Bill Gates is a busy man. Possessing one of the greatest fortunes in world history while simultaneously operating a foundation intent on giving it all away, certainly comes with its share of demands. But as if they weren’t enough, recently, thanks to growing domestic and international concerns, Gates has been lucky enough to add one more item to his general itinerary: defending vaccines.

As co-founder and chair of the Bill & Melinda Gates Foundation, one of the developing world’s greatest sources for funding public health, Gates has been thrust into the unique position of having to defend vaccines against safety concerns, while also defending their profitability – an oft-addressed basis for “Big Pharma” conspiracy theories.

That companies would have the audacity to make money off their highly effective product has long been fodder for vaccine critics, but rising vaccine costs have now earned the consternation of an increasing number of credible organizations, such as Doctors Without Borders. These organizations have issued repeated concerns that the high prices of vaccines are slowing down and complicating immunization efforts across the world.

Gates and his foundation (who, it’s worth noting, recently raised $7.5 billion to spend on vaccinations) not only disagree, but are wary of the outspoken concern. Too much criticism, says Gates, and companies might stop doing ‘research and development on any product that would help poor countries. Then they’re not criticized at all because they don’t have anything that these people are saying they should price at zero.’

These fears are not unfounded (for decades vaccines proved to be so unprofitable that many pharmaceutical companies simply stopped producing them) but they do downplay the potential severity of these cost hikes, not just in the developing world but in the United States as well.

Still, Gates does make one point that cannot be refuted: that immunization ‘is the cheapest thing ever done in health.’ As legitimate as the concern over vaccine costs is, the increases have no chance of falsifying Gates statement about cost-effectiveness any time soon.

According to John Hopkins Bloomberg School of Public Health, “Rolling out childhood immunizations against Hib, pneumococcal and rotavirus diseases in the world’s 73 poorest countries over the next decade would result in an estimated $63 billion in treatment and productivity savings. Additionally “the ability to avert 3.7 million deaths by using pneumococcal, Hib and rotavirus vaccines has an estimated value of $115 billion for those in at-risk countries.”

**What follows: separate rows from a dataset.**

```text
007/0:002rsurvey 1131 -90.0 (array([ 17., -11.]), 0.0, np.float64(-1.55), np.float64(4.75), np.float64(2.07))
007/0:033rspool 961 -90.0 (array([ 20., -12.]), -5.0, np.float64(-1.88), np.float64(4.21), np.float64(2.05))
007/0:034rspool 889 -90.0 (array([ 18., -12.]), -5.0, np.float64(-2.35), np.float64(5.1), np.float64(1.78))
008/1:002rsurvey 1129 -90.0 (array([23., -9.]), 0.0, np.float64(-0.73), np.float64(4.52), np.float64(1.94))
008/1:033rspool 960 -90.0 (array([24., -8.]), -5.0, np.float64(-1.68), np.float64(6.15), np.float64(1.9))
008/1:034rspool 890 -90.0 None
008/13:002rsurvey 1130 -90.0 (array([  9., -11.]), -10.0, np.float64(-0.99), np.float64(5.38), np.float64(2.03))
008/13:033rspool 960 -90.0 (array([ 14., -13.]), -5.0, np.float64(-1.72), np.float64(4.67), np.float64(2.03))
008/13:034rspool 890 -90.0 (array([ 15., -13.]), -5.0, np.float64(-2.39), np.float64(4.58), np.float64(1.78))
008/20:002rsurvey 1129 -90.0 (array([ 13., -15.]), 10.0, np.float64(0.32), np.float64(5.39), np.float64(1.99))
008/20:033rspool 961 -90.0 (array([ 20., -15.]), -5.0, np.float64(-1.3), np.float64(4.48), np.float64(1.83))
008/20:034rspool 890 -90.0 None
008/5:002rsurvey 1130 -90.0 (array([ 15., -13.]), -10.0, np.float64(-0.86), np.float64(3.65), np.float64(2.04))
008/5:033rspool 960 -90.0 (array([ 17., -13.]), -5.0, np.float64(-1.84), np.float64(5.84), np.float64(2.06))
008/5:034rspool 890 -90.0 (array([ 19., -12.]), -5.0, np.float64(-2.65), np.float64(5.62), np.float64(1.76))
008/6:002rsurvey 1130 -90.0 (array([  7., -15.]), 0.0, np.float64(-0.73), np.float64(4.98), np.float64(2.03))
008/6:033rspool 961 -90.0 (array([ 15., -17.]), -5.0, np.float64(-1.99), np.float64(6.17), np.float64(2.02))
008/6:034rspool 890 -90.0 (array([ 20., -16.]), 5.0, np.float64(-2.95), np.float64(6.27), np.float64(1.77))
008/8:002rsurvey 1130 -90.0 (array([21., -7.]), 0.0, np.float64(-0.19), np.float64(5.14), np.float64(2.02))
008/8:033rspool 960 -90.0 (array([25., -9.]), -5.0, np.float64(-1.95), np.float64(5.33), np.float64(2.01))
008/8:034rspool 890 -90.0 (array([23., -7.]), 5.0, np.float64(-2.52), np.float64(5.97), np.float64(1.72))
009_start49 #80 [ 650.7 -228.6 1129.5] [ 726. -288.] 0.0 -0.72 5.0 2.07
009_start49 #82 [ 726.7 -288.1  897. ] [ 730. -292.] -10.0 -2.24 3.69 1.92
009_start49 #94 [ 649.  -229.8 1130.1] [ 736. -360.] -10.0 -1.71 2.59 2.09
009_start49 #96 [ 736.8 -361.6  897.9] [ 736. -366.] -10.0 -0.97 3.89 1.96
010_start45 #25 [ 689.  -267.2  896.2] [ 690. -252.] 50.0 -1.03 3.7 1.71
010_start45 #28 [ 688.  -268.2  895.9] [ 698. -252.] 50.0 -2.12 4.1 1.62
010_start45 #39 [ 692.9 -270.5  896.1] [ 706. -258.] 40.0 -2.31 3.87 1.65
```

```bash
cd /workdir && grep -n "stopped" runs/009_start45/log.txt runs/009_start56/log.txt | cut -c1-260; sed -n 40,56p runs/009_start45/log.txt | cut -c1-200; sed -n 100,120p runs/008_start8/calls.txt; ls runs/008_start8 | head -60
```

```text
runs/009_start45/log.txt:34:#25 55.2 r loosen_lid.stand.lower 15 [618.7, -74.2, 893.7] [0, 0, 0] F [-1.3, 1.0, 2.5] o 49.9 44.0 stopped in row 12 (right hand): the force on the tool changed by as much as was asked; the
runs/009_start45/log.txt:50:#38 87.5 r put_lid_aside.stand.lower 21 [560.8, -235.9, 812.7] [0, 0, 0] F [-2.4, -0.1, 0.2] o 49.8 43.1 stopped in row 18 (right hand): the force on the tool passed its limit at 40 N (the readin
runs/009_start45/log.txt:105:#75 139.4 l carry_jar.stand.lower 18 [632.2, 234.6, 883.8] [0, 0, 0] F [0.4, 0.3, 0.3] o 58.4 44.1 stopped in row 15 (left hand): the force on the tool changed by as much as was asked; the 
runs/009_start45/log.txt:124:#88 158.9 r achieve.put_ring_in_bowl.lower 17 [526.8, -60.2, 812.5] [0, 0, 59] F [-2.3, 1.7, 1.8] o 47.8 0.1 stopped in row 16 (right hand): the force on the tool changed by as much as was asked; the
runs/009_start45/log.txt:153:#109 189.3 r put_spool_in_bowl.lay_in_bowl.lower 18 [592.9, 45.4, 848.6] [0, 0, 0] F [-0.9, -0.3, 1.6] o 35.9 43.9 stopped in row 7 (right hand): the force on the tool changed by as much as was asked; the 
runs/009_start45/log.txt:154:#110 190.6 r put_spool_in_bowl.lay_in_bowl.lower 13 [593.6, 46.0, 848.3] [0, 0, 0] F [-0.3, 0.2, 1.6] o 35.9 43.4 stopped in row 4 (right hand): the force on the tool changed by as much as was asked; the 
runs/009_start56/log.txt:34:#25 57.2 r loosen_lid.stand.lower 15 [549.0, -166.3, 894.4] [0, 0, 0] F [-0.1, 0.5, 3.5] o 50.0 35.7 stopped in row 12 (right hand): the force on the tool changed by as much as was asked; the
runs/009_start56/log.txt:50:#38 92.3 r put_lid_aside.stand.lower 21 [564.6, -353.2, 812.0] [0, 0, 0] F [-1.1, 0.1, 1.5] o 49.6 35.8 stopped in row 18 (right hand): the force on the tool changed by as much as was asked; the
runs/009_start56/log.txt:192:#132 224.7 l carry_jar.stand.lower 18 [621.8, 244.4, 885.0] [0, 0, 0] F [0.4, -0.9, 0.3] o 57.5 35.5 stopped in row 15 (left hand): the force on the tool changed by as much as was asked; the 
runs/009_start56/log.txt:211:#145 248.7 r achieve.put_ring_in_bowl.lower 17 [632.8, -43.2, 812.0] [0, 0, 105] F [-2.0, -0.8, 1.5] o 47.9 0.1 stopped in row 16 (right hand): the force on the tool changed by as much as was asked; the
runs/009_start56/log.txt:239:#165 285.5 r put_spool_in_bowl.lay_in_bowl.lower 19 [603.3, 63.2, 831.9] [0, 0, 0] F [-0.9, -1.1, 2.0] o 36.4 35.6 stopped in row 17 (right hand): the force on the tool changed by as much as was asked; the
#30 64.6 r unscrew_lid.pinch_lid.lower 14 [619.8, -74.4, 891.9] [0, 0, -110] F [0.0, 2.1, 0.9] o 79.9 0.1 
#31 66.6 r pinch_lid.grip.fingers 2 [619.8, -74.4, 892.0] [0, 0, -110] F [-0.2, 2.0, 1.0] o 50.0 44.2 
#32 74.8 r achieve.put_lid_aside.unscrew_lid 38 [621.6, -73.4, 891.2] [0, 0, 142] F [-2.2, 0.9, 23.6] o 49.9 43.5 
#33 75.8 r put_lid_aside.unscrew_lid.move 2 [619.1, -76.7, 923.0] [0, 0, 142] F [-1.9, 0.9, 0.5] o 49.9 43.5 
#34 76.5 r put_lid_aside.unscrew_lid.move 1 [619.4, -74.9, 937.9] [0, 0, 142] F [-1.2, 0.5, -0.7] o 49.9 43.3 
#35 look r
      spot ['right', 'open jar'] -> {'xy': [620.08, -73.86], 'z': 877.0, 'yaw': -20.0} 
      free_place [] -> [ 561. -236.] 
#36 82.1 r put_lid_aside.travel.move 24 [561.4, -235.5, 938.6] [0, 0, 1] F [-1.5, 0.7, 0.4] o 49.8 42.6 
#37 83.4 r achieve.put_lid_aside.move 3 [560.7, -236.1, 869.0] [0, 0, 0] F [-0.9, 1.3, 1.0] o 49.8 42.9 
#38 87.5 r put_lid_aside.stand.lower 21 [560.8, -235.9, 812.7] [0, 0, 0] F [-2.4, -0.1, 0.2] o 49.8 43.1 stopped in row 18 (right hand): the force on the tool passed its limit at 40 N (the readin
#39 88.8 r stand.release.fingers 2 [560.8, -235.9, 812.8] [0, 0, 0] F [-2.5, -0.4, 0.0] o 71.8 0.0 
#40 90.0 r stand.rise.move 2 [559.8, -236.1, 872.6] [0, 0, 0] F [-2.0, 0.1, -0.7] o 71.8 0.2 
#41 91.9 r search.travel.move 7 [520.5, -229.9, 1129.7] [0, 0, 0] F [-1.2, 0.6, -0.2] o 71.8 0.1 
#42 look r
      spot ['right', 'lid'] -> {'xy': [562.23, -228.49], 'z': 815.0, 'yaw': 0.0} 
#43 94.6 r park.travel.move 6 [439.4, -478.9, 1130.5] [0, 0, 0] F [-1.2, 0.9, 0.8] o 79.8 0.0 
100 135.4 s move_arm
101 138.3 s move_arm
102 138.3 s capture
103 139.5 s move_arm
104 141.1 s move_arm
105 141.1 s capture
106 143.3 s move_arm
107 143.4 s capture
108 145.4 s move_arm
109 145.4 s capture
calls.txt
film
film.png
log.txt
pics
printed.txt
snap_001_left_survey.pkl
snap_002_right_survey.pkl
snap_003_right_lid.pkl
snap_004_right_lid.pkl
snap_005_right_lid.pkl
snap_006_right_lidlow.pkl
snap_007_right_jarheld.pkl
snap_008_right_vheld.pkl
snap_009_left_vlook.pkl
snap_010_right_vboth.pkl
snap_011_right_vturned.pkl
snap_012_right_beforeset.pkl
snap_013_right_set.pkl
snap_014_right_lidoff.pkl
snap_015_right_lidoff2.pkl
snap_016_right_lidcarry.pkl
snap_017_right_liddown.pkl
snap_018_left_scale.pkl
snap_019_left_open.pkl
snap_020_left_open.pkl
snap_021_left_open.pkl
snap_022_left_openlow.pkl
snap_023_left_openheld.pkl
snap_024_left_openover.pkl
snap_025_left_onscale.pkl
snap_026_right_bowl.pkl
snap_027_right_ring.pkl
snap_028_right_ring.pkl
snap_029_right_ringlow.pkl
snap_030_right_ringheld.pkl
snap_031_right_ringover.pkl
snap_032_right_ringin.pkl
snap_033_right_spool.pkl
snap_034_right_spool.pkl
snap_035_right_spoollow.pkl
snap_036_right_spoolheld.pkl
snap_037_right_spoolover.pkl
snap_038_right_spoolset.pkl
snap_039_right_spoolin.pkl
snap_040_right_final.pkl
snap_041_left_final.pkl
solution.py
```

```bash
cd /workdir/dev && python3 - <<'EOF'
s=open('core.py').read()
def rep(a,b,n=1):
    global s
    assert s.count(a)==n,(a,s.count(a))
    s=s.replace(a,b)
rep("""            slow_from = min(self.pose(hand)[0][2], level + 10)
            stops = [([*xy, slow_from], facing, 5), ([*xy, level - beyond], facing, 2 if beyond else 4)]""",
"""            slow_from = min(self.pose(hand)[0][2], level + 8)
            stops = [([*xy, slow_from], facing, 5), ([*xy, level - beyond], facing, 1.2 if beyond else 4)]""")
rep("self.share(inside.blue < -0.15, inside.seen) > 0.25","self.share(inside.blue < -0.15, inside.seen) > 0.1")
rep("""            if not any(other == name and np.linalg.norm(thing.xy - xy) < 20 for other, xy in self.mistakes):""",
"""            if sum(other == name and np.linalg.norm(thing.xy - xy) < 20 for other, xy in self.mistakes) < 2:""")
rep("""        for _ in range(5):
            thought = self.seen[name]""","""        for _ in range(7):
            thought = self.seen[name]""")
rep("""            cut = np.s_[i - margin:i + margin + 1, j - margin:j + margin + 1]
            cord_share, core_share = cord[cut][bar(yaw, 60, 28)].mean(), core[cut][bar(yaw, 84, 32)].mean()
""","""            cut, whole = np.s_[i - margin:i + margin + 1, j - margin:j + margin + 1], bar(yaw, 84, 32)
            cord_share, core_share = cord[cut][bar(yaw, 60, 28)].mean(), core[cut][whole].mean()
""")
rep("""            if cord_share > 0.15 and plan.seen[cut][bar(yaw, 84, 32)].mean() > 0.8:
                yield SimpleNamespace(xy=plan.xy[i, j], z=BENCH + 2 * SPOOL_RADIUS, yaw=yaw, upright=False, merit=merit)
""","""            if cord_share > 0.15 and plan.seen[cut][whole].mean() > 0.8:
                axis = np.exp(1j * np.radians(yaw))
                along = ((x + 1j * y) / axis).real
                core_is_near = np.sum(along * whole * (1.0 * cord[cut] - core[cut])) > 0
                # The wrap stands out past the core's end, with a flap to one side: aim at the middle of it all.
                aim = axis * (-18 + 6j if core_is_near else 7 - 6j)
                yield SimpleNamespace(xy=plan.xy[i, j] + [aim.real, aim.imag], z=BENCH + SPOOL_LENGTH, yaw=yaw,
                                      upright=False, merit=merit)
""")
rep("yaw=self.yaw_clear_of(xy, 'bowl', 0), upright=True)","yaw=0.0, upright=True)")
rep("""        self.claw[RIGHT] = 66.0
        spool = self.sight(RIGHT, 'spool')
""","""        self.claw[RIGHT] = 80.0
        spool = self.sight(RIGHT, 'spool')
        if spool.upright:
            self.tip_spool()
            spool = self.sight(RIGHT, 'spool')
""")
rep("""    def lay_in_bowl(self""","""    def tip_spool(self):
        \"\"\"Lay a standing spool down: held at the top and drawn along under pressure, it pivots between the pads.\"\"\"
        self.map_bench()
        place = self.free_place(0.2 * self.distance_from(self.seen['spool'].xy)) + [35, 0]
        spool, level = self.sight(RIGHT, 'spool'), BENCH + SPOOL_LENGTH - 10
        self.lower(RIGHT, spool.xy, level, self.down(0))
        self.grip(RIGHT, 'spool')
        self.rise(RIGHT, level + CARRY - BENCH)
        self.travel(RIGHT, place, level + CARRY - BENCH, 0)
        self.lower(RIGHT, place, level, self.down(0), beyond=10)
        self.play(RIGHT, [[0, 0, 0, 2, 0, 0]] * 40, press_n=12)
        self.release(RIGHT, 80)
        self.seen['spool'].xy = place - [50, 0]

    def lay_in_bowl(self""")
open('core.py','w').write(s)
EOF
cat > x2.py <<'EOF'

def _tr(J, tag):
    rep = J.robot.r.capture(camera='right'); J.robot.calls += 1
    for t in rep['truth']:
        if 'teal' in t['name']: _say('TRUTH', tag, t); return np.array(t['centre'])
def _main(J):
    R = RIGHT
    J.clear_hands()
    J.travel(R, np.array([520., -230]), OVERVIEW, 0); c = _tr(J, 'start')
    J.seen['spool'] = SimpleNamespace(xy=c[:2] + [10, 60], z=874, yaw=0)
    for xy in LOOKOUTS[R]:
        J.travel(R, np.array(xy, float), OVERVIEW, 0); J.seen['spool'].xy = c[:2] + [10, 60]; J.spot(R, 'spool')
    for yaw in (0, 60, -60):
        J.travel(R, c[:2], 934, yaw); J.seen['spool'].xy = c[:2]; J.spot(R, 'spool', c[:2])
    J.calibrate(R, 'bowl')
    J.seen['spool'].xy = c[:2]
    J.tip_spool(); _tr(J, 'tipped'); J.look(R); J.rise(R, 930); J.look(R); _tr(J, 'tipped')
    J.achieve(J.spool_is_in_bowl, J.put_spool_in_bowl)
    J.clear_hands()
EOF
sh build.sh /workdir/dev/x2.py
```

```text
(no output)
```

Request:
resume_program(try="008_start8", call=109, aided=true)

Amazingly, despite the obvious cost-effectiveness of mass immunization, new studies are discovering that long-term economic benefits have actually been underestimated. ‘If we had calculated the value of savings, averted medical costs, welfare benefits associated with averted deaths or other effects — in addition to productivity gains –vaccination would likely blow the socks off other forms of development aid,’ claims Professor David Canning of the Harvard School of Public Health. ‘The returns on investment in vaccination are at least as large, and possibly much larger, than the returns on basic education.’

Though the rising cost of vaccines may result in crises only foggily foreseen, the positive effects of continuing to purchase them, all over the world, only continue to grow. Millions of lives continue to be saved, fueling the development of the countries in which they are most needed. The Gavi Alliance estimates that by 2020 the money invested in vaccines will “yield an 18% percent rate of return.” The cost-effectiveness of this investment is obvious – so much so that more and more countries are devoting greater portions of their budgets towards immunization. In spite of growing doubts, the numbers only continue to speak for themselves: the effectiveness of vaccines, both cost and otherwise, are only improving the world.